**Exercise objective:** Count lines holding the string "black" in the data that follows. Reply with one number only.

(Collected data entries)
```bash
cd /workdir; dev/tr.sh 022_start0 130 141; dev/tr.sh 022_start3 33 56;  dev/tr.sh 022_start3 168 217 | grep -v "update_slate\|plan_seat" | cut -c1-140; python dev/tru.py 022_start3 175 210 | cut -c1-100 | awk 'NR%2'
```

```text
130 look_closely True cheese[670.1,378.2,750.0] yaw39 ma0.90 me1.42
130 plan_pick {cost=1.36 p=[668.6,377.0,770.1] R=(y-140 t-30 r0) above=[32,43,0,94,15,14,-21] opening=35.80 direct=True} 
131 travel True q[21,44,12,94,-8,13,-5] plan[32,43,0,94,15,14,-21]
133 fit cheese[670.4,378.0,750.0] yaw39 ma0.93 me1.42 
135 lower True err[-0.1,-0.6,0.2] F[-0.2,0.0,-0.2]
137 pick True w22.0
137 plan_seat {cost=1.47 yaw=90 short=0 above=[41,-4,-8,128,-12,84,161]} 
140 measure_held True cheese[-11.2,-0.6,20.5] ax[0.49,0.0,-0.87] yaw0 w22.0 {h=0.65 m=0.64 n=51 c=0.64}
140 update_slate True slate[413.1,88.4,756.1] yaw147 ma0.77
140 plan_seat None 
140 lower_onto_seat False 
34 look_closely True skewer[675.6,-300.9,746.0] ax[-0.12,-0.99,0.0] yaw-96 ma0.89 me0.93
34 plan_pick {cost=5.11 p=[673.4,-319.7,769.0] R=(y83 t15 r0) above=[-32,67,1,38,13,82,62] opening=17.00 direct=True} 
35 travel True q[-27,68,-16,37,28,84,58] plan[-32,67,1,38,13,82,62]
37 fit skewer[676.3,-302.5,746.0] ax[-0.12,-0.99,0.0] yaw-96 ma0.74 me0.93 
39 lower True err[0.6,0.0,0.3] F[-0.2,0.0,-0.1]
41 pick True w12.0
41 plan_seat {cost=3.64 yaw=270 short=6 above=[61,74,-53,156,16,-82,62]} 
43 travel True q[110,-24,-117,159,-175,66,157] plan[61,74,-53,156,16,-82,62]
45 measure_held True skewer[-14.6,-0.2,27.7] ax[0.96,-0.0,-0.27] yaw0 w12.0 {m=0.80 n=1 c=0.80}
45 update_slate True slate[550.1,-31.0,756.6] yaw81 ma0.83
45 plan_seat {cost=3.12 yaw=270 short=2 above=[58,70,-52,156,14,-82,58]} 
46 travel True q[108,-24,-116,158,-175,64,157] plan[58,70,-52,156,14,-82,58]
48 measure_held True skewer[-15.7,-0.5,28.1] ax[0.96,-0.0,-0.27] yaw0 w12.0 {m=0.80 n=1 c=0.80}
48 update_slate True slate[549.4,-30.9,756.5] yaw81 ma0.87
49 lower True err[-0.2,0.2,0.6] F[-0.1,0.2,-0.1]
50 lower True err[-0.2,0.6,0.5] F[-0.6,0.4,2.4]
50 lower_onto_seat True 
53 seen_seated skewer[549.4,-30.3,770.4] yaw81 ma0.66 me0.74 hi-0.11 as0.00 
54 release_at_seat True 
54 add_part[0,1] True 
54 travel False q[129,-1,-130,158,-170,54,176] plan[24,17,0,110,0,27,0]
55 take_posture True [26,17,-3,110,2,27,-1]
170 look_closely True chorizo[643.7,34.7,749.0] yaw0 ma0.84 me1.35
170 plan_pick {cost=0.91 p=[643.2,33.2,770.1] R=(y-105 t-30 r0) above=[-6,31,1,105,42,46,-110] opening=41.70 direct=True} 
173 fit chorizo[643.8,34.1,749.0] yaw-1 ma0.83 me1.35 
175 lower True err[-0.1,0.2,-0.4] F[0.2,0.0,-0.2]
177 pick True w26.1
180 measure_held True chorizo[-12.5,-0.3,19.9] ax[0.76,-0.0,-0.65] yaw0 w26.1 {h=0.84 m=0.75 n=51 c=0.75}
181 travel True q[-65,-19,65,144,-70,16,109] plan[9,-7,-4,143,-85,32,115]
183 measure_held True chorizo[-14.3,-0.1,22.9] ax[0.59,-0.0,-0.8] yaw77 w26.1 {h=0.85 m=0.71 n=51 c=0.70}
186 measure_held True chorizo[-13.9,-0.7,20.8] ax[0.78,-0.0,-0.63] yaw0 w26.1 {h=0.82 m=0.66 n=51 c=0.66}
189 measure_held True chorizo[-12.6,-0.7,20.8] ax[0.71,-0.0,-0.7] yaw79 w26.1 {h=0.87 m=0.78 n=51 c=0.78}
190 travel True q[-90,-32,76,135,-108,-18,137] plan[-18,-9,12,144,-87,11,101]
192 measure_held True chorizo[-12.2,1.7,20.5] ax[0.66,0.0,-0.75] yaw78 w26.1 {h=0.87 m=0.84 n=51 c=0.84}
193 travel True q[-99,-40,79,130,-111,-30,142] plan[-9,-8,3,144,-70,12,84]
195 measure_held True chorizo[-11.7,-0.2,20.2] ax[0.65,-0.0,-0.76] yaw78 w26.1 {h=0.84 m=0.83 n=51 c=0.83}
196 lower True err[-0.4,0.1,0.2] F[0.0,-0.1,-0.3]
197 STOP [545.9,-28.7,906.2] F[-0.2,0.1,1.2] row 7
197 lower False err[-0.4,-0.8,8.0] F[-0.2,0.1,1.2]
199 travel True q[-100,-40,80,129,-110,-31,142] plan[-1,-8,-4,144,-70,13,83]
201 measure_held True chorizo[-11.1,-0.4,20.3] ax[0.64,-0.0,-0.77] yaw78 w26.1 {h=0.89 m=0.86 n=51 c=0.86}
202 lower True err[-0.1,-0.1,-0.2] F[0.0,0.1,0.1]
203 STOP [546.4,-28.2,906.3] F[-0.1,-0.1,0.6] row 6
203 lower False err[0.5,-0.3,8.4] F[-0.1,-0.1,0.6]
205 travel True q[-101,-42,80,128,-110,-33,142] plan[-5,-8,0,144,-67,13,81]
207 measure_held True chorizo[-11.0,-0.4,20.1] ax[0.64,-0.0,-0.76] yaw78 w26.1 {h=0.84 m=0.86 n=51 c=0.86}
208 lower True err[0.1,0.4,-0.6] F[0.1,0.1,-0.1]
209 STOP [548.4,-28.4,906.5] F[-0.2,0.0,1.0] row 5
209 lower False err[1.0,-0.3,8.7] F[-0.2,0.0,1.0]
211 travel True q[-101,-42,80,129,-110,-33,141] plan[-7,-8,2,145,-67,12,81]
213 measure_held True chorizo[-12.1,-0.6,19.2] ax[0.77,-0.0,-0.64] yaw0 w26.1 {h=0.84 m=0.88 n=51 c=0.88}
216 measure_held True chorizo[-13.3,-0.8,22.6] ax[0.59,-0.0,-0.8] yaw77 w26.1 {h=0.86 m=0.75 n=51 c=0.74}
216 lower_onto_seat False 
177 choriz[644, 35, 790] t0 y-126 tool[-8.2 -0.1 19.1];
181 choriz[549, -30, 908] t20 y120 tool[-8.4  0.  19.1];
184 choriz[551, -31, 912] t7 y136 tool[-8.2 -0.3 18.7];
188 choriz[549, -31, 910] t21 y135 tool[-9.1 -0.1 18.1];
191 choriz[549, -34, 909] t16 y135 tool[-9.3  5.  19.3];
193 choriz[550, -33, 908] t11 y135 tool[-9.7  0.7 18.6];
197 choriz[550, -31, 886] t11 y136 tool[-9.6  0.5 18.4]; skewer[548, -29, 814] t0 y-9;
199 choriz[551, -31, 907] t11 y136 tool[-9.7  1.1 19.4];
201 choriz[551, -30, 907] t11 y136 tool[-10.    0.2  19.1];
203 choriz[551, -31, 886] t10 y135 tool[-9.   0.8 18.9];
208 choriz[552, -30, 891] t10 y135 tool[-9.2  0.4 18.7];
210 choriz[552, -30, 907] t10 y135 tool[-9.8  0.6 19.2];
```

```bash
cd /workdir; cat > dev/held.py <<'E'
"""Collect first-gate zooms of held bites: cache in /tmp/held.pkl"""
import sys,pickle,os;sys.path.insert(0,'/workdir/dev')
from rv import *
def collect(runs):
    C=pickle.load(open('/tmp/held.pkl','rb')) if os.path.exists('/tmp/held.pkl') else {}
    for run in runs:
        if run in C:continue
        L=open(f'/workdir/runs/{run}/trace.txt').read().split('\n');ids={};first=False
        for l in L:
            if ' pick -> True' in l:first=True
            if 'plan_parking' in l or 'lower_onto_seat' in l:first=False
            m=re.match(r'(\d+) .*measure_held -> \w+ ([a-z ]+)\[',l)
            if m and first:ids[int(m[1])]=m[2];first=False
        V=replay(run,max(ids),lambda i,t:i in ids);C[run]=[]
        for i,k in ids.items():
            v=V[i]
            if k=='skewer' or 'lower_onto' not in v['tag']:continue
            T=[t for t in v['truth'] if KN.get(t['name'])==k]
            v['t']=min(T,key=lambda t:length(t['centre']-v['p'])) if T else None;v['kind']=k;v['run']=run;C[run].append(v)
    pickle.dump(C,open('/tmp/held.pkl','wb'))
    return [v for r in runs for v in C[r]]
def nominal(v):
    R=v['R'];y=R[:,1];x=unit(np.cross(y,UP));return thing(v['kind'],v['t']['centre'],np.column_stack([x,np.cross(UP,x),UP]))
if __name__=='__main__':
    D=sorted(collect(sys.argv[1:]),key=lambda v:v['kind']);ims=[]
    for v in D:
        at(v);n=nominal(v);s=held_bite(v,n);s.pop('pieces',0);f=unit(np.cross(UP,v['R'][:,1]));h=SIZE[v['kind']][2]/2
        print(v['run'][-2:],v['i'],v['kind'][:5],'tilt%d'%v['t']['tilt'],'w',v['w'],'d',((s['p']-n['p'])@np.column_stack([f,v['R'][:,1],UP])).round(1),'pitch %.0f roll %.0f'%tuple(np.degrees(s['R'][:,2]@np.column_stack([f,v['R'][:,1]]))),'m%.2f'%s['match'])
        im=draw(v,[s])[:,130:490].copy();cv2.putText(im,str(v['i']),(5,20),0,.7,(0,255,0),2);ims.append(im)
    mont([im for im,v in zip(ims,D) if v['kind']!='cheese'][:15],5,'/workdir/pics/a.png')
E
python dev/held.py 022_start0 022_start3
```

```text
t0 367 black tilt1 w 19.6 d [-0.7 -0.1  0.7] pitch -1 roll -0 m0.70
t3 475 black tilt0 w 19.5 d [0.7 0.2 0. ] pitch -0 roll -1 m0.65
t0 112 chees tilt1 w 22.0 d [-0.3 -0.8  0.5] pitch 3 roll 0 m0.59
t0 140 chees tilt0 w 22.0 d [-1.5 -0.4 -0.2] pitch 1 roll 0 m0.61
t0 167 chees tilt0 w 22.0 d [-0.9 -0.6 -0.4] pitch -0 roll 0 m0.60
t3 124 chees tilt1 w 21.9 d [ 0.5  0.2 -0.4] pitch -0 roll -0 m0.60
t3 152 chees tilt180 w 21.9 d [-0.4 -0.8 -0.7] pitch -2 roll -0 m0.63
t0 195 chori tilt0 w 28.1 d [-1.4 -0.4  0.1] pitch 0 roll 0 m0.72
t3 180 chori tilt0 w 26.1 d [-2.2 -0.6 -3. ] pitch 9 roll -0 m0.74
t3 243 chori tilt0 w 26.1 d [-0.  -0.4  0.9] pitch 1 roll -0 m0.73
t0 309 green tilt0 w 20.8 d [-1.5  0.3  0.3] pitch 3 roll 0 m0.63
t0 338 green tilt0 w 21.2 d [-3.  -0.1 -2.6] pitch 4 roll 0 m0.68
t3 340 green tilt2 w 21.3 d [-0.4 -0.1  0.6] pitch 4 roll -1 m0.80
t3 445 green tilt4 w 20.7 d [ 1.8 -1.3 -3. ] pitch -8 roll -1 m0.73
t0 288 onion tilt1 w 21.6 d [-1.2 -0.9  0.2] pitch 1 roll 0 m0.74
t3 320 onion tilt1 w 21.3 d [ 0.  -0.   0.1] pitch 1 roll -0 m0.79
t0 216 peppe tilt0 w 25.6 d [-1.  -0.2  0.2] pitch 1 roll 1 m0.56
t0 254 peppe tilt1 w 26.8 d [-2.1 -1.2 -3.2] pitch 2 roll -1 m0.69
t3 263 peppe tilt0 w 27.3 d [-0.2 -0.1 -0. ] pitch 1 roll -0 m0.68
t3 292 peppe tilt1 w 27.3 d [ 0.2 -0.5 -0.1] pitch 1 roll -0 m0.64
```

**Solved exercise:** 2